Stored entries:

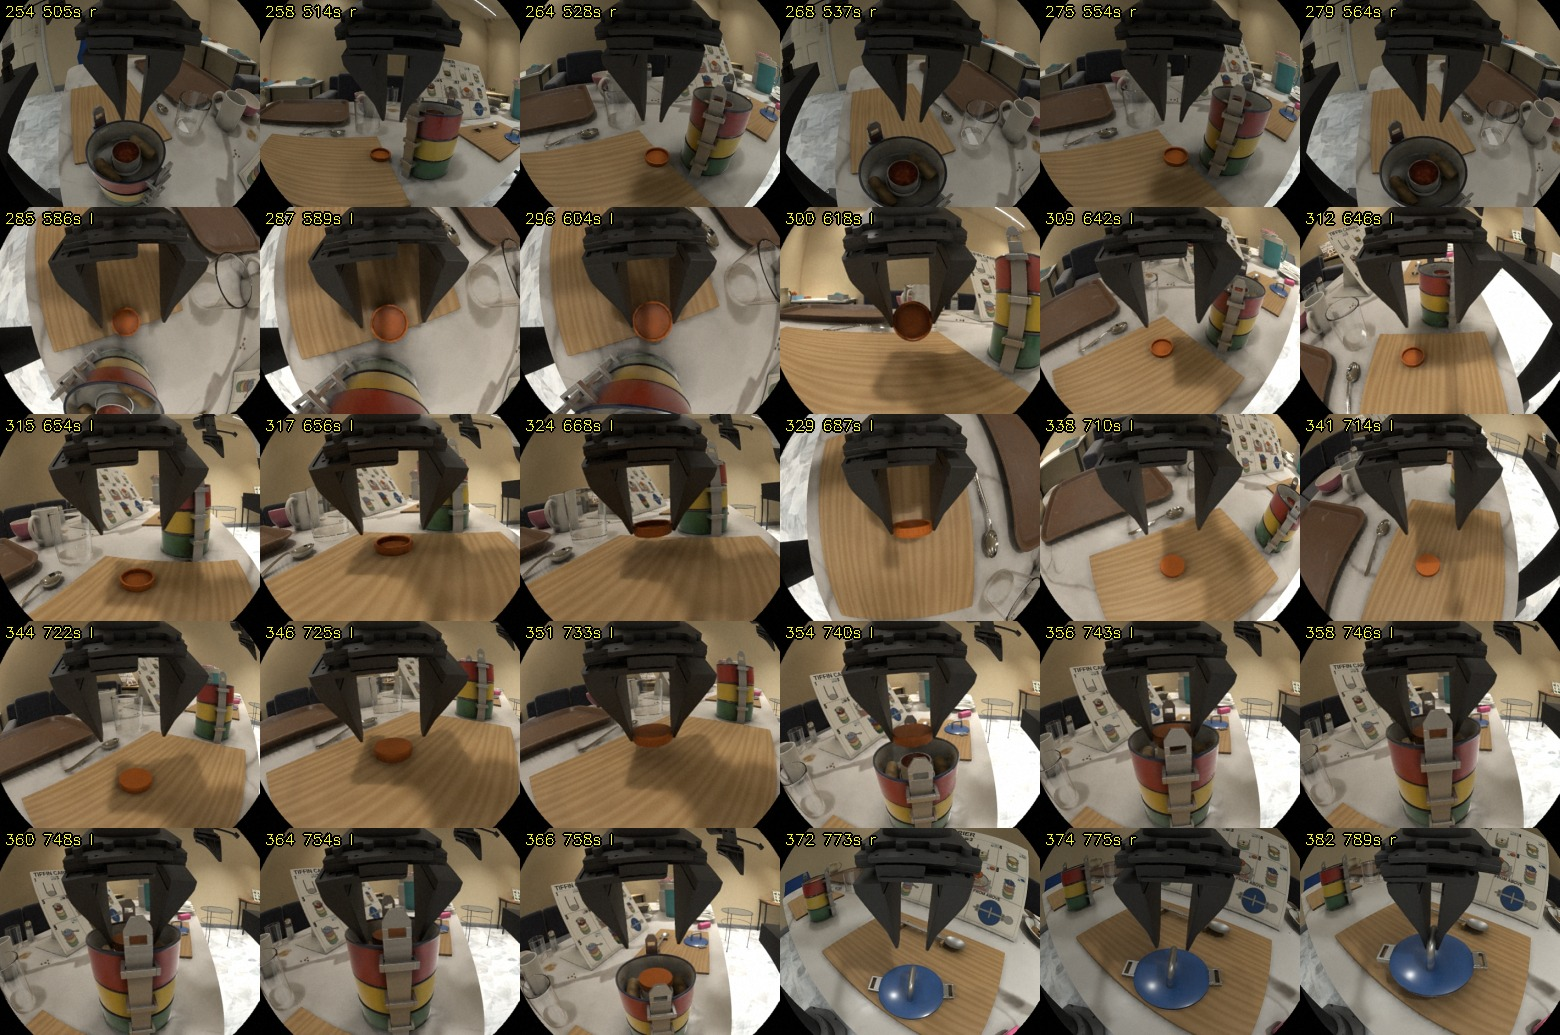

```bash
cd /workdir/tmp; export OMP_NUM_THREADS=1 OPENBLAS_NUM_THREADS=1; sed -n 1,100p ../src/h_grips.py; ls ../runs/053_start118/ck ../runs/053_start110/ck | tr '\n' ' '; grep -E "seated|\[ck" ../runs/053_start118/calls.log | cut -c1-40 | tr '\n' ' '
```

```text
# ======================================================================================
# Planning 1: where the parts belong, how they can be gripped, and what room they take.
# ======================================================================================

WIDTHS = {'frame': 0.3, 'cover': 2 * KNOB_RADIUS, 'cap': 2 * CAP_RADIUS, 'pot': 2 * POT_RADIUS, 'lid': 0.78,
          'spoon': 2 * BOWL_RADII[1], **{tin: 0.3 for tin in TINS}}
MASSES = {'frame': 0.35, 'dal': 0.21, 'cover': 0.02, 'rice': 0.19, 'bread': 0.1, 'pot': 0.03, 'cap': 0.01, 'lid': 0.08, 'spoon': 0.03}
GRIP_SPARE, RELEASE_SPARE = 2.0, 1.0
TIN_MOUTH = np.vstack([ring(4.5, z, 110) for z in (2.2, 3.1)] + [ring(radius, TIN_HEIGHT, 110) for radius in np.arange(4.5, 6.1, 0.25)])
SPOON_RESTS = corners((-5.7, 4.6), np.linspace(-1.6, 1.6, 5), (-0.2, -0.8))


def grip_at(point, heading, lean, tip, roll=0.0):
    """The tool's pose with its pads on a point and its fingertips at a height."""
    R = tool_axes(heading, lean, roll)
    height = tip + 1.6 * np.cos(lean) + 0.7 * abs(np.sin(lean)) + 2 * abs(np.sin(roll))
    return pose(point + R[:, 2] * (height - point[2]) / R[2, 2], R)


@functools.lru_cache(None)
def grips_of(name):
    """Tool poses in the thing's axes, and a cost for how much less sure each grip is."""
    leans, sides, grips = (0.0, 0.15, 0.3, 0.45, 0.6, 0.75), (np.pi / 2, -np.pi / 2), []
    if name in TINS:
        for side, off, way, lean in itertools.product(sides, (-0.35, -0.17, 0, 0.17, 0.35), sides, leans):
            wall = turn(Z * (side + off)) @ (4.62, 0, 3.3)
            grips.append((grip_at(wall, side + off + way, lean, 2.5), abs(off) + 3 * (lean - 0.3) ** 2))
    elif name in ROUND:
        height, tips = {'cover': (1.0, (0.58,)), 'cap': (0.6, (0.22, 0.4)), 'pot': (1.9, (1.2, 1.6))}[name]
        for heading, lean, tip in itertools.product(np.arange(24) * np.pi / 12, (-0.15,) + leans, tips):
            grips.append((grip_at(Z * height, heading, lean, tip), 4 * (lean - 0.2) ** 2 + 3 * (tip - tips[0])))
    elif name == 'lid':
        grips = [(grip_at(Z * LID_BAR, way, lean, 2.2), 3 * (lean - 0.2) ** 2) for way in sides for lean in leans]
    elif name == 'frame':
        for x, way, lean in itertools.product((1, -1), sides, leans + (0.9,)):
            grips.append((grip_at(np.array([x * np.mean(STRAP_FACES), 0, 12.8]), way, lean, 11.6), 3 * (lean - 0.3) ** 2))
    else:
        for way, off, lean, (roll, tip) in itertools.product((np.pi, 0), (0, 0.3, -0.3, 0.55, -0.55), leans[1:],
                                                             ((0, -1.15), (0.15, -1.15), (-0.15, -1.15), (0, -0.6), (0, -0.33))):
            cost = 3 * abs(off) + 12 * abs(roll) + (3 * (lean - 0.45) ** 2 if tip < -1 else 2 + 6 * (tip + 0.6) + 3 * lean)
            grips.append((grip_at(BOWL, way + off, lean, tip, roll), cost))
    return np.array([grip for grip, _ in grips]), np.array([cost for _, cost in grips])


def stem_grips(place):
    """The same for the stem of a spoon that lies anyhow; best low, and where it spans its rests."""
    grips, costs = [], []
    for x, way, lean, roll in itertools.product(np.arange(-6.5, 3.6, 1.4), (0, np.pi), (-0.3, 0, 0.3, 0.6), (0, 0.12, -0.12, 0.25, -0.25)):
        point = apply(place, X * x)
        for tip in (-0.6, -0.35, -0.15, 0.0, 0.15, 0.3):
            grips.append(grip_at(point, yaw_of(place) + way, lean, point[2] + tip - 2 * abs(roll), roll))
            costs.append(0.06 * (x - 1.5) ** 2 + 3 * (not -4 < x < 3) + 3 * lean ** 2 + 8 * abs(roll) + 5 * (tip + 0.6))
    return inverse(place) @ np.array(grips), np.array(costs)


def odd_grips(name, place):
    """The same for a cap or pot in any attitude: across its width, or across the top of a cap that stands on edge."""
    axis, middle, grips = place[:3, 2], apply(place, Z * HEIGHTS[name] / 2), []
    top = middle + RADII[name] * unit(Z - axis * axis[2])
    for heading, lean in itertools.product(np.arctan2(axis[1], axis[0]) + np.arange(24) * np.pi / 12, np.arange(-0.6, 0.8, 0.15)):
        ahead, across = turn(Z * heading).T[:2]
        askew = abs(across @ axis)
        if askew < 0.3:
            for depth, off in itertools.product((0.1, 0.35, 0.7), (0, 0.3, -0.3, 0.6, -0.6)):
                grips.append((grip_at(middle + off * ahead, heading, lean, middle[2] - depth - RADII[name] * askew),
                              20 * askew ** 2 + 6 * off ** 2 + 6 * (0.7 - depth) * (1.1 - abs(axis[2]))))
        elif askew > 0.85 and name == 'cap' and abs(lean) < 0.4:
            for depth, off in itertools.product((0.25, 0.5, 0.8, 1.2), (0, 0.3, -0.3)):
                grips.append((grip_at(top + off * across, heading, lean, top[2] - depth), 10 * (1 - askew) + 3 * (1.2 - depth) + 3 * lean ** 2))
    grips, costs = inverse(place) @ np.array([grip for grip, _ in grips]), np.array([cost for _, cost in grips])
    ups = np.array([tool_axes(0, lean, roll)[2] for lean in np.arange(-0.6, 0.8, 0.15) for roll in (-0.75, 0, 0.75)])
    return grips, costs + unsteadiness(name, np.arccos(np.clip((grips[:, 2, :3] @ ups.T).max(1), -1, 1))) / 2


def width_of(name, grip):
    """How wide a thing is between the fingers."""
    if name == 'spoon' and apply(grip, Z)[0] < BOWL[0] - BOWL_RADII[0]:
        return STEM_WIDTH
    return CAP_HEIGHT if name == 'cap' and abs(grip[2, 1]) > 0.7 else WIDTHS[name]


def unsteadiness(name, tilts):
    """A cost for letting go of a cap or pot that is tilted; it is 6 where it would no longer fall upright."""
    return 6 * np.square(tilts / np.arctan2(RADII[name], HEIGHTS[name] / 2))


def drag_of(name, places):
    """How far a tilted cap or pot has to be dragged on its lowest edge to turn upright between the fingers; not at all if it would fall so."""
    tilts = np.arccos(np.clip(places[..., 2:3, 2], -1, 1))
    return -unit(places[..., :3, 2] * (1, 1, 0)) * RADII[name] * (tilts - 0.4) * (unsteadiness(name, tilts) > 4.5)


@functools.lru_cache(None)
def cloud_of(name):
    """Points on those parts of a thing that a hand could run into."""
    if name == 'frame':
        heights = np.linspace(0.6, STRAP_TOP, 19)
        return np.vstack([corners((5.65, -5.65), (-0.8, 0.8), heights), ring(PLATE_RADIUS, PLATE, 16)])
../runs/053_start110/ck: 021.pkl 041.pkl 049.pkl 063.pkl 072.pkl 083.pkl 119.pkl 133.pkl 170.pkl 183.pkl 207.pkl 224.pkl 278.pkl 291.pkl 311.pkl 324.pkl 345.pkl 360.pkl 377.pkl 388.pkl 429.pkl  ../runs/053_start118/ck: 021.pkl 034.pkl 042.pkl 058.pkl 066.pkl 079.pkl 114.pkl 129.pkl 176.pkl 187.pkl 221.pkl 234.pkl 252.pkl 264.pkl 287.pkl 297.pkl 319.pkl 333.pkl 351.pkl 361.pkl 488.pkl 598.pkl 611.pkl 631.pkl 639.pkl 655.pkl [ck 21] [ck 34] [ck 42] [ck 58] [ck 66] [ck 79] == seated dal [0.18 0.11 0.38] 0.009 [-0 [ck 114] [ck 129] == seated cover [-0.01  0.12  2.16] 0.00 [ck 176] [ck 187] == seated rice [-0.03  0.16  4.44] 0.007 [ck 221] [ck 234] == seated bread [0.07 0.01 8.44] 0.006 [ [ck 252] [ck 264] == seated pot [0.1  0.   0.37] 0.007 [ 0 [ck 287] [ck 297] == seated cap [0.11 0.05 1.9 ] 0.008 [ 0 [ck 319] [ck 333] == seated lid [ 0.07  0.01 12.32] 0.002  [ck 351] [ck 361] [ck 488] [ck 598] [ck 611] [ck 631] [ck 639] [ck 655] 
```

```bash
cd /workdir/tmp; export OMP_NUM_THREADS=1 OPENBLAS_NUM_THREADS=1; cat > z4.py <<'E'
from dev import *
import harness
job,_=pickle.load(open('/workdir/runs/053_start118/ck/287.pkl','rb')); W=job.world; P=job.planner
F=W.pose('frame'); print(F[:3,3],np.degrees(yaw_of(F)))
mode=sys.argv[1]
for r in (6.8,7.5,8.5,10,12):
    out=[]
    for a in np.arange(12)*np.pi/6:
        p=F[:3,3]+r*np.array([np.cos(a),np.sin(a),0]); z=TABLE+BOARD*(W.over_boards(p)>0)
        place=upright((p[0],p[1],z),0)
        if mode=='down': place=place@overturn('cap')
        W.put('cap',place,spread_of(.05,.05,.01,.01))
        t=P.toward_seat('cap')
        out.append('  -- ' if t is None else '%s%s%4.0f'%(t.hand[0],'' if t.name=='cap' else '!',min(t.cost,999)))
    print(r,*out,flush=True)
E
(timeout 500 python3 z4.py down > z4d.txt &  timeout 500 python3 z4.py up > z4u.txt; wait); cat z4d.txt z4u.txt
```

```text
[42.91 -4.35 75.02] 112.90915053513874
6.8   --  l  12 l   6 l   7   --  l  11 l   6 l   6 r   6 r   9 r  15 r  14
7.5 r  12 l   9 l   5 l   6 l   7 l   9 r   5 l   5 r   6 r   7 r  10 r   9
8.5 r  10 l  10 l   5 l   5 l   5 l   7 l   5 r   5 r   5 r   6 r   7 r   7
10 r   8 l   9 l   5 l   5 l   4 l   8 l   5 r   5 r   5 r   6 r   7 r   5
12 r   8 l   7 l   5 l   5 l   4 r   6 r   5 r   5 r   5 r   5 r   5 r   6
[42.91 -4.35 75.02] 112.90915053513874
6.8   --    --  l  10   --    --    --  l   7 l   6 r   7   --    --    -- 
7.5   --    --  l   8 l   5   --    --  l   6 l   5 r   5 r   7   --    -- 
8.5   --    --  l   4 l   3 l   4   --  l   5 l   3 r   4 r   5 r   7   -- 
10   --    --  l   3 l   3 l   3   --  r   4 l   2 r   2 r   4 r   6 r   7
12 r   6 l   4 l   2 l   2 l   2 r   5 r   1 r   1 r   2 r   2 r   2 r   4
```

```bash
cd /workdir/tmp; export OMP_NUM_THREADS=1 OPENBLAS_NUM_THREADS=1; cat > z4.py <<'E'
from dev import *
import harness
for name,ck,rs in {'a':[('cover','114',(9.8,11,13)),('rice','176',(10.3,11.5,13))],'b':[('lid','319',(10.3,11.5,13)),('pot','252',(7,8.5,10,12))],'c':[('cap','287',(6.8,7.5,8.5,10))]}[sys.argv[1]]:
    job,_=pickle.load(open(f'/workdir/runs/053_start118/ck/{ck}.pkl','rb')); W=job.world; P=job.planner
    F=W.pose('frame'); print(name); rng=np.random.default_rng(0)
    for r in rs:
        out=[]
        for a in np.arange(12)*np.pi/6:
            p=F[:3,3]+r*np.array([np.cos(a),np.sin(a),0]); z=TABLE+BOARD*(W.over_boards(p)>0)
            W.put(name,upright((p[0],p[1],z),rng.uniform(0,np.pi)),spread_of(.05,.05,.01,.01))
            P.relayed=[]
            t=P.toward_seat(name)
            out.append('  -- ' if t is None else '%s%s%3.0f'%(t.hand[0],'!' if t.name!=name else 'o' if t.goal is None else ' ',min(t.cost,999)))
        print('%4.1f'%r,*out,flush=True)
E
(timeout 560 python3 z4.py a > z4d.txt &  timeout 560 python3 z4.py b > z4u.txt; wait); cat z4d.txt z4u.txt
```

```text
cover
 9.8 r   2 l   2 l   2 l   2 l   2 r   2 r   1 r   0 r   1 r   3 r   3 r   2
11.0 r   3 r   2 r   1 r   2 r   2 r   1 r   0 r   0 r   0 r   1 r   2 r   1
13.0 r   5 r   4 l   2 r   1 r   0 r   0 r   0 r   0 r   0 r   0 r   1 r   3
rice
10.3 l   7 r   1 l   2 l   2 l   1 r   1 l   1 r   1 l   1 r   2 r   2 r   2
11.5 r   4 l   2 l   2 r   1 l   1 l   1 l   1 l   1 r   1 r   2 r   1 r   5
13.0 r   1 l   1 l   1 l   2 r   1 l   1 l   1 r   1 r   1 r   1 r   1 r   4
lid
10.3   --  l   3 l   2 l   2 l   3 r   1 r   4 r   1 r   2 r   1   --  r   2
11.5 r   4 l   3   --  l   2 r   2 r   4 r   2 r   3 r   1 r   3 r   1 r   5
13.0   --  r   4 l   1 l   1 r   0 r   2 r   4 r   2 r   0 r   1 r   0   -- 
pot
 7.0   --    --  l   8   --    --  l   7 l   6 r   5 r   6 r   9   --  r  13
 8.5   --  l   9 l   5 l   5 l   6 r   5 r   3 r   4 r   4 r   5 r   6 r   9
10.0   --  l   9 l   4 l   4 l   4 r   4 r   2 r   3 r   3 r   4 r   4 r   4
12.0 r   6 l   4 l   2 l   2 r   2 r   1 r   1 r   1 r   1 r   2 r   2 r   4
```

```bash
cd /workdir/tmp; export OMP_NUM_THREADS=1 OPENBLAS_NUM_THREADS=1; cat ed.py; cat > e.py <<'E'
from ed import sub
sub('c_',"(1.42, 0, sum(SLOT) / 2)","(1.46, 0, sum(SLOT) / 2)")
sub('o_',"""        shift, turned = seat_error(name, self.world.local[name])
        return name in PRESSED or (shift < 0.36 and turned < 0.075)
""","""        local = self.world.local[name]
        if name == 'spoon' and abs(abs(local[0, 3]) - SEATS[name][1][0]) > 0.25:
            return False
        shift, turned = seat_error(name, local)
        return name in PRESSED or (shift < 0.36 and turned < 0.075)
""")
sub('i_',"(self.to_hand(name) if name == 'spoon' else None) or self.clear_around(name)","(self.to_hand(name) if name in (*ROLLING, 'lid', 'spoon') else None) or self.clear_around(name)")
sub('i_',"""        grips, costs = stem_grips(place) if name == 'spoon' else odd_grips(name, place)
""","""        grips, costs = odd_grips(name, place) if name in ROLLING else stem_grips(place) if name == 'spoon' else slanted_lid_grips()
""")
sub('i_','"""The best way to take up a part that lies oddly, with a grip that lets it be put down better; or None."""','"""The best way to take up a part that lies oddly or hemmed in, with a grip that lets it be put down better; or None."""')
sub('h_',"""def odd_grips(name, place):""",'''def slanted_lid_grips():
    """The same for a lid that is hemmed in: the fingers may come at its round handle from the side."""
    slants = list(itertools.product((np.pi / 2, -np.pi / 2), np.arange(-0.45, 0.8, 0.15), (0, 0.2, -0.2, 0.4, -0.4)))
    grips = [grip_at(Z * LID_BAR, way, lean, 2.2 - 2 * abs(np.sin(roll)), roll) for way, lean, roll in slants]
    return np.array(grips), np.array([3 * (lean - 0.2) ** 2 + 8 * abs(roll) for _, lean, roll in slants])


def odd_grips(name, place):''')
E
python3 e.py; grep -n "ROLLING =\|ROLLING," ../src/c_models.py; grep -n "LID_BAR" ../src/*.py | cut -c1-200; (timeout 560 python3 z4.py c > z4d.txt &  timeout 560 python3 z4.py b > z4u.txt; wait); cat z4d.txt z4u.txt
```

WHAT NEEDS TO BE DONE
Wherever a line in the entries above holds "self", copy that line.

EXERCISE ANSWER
sub('o_',"""        shift, turned = seat_error(name, self.world.local[name])
""","""        local = self.world.local[name]
sub('i_',"(self.to_hand(name) if name == 'spoon' else None) or self.clear_around(name)","(self.to_hand(name) if name in (*ROLLING, 'lid', 'spoon') else None) or self.clear_around(name)")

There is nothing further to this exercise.